You cannot disinherit your spouse in New York. Article 5, Part 1 allows her an elective share of your estate if you exclude or otherwise omit her from your will. If you try to disinherit your spouse or leave her a nominal amount, or if you marry but neglect to make a new will to include her, she can choose to take a certain percentage of your estate. If your will was written between August 31, 1930 and September 1, 1966, the percentage for a spouse is generally one-third of the estate’s value after taxes, debts and expenses. After September 1, 1966, this changes to one-third of the estate or $50,000, whichever is greater.

Effect of Divorce

If you neglect to redo your will after a divorce, New York law protects you. A final judgment of divorce or separation revokes all provisions or bequests to a divorced spouse if it is in effect when you die. If the spouse has abandoned you up until the time of your death, with or without a divorce judgment, New York also disqualifies the spouse from inheriting. The only exception is if your will specifically overrides this, providing that your spouse should get his inheritance regardless of a divorce or other disqualifying factors.

Exemptions from Estate

New York law allows for certain property to pass directly to your immediate family and bypass probate.
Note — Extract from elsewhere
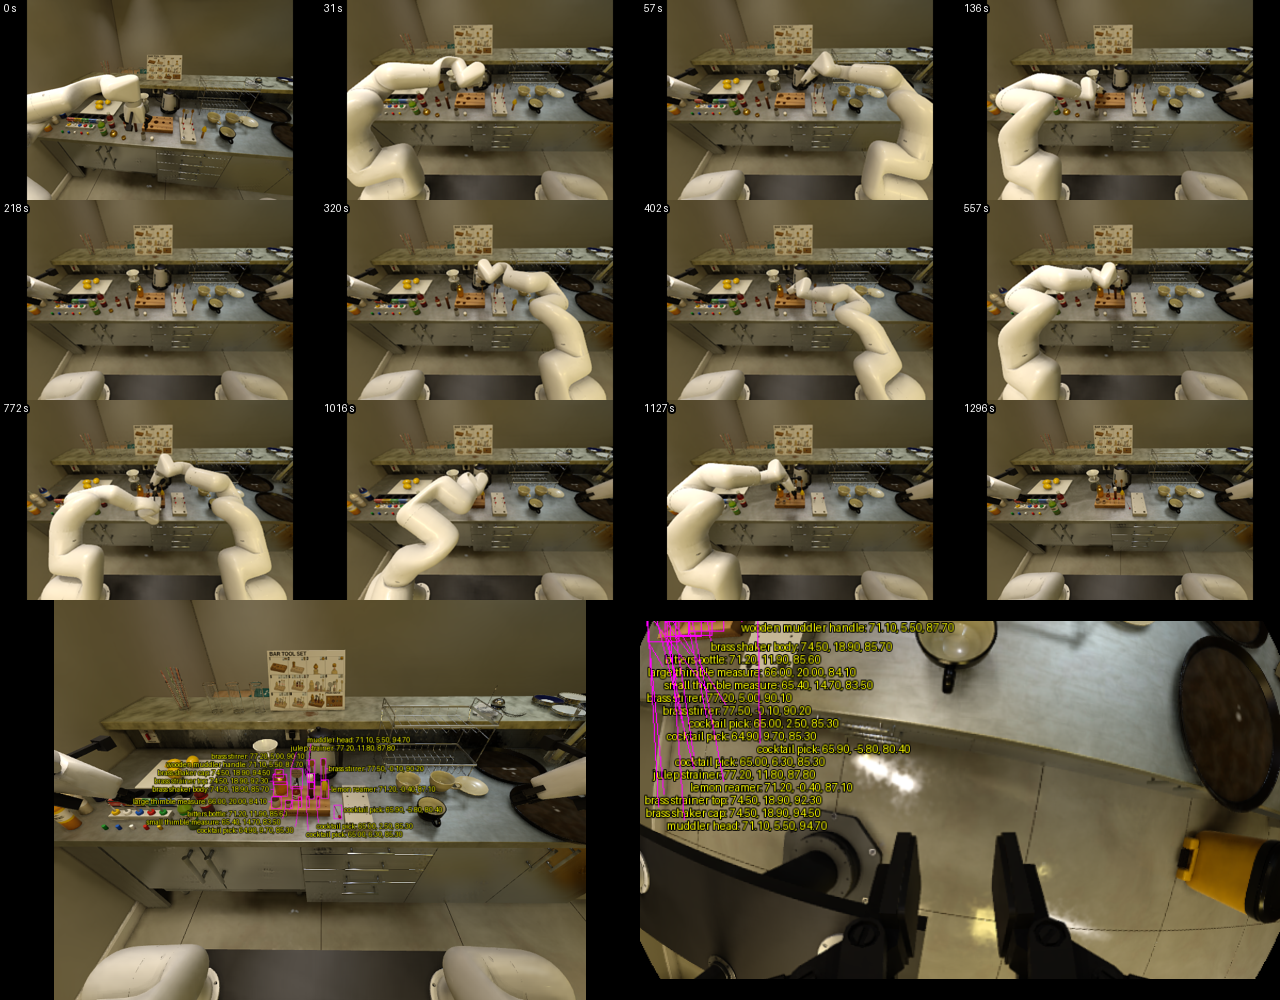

The list includes household possessions totaling up to $20,000, personal possessions such as photos, books and computer disks up to $2,500, farm equipment and family pets up to $20,000, and one automobile worth up to $25,000. There are also cash allowances for sustenance of spouses and minor children after funeral expenses are paid.

Revocation

You can revoke your will at any time in New York, either by making a new one that revokes the old one, making a written statement that you are revoking the old one and having that statement executed and witnessed just as your will was, or by burning, tearing up or otherwise destroying the will, provided you do it in front of two witnesses.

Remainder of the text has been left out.